I work at a local family-owned fast food restaurant. The owners are all siblings, and quite a few of their children work there, as well. Usually, unless they’re the shift manager, the children of the owners don’t hold any authority over any of the other workers. 

This restaurant has a system where each area of the restaurant has a list that must be completed by the end of each shift. For example, if you’re on fryer, you not only have to cook all the fries and stuff, but you also have to complete a list of certain tasks by the time the shift is over. 

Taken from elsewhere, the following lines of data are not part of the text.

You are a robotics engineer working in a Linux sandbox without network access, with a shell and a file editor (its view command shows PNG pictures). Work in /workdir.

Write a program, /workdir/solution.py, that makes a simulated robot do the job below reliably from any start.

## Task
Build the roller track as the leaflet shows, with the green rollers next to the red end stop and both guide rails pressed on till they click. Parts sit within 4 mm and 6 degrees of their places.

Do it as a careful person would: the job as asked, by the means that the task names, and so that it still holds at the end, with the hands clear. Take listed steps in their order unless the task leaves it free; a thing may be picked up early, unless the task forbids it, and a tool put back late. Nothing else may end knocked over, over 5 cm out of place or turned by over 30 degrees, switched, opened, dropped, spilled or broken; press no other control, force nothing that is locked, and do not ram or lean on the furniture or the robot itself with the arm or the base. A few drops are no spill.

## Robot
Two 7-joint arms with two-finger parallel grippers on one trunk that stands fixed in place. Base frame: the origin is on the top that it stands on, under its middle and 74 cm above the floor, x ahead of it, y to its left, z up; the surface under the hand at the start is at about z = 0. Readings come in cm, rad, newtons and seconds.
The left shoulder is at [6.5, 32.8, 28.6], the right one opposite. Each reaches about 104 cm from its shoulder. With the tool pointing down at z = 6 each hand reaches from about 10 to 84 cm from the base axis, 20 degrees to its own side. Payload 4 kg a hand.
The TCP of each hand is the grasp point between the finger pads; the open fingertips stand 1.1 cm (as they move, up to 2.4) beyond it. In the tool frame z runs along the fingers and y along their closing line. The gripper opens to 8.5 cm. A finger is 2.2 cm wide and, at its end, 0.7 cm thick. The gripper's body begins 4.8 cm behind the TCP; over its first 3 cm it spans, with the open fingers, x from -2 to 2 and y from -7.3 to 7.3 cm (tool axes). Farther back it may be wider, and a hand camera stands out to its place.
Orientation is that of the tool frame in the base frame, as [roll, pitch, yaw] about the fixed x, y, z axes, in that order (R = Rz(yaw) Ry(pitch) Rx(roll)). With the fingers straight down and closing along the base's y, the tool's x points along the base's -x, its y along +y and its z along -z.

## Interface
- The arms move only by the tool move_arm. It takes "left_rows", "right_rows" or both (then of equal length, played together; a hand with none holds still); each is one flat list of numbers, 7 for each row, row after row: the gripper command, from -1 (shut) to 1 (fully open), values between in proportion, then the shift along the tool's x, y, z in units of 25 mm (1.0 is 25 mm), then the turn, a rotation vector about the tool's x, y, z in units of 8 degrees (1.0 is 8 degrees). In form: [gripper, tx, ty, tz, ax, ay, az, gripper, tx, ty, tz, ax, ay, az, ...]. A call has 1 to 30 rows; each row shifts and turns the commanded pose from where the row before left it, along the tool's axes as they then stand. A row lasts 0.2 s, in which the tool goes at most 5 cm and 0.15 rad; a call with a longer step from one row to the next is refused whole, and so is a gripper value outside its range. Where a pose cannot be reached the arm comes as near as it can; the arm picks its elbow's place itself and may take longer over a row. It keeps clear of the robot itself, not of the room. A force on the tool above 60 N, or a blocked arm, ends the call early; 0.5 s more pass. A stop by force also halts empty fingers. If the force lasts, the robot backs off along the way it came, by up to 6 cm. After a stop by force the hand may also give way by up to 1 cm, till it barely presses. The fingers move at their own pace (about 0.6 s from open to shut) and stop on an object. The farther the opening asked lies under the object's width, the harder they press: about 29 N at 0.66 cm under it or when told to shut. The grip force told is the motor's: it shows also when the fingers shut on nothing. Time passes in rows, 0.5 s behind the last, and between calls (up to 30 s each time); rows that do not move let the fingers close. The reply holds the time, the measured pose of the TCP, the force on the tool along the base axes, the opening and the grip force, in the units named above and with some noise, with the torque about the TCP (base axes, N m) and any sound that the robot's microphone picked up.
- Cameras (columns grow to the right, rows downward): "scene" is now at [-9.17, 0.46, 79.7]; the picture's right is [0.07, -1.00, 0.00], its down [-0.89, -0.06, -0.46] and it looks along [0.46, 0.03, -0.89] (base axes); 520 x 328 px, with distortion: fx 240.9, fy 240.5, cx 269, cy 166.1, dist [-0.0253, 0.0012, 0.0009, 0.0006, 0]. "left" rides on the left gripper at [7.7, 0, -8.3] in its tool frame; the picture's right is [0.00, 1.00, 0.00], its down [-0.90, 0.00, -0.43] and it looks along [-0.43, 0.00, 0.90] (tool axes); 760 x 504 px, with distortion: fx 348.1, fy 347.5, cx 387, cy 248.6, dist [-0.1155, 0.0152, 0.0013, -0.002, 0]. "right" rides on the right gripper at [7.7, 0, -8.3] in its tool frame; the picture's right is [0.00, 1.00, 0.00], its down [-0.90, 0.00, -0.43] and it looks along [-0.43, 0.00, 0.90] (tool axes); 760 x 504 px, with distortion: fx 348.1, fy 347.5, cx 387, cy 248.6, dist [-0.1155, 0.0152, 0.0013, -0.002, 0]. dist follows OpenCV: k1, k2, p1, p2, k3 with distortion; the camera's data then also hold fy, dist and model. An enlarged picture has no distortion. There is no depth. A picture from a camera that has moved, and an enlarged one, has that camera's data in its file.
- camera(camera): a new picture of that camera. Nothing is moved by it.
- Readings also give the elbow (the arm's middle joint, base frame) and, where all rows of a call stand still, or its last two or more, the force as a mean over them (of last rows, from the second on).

This particular night, I happen to be the one on fryer. Usually, there are two people on fryer: one person on one side who does only French fries, the other person does chicken strips, onion rings, etc., on the other side. It can get pretty stressful even with two people, but tonight, I’m the only person on fryer, which means I have to cover both sides. It’s really stressful, and I don’t even have a chance to start checking off my list until around 9:00. I usually try and start by 8:30 just to be safe, so I am running a little late.

I ask [Coworker #1], whose job for the shift is “help everywhere” — literally just to go around and help wherever help is needed — if she can watch my order screen for the rest of the shift while I do my list and to call me over if she needs help. She agrees and I start my list. 

A few minutes after I start, [Coworker #2], who also happens to be the son of the owner who is managing that night, comes to the back and yells — pretty sure all the other employees heard him — “(My Name), can you stop doing your list and actually watch your screen and do your job?” Doing the list is my job. “You have another two hours to do your list; you don’t have to start it right now!”

Some of the many items on this list: fill the small freezer by the fryers; fill the larger freezer that we fill the smaller freezer from; make sure all the stuff in the walk-in freezer is in place; fry about twenty tortillas — takes about thirty seconds each — into bowl shapes, which are then used to make taco salads; break down a ton of cardboard; and prepare shake toppings like cookie dough bits, brownies, raspberries, and strawberries.

The restaurant closes at 10:30, so if I were to actually take two hours, I would be there half an hour after everyone else had left. 

[Coworker #2], when he saw my screen fill up with orders, didn’t even bother calling [Coworker #1] over; fryers didn’t have any orders so she had gone to help somewhere else for a few minutes. Also, he was supposed to clean the fryers that night — we have six fryers, so it takes a while to clean them all — and he should have started at the same time I started my list, if not before. Most people who are assigned to clean fryers offer to keep an eye on the orders screen for the person on fryer so that person can go do their list, but he apparently didn’t think to offer that common courtesy. 

Anyway, I run over to start putting orders down — which he could have done in the time it took to yell at me — and just as I get there, [Coworker #1] comes back over and starts chewing out [Coworker #2], and a couple of other coworkers who had just been standing there, for not going and getting her when the screen fills up. She then tells me to screw the other guy and just keep working on my list. Remember, [Coworker #2] doesn’t actually have any authority over us, plus she has worked there longer than he has. 

Five minutes later, [Coworker #2]’s mom comes back and starts yelling at him for not starting to clean the fryers yet. Guess who left at 10:30, and guess who was still there when I left?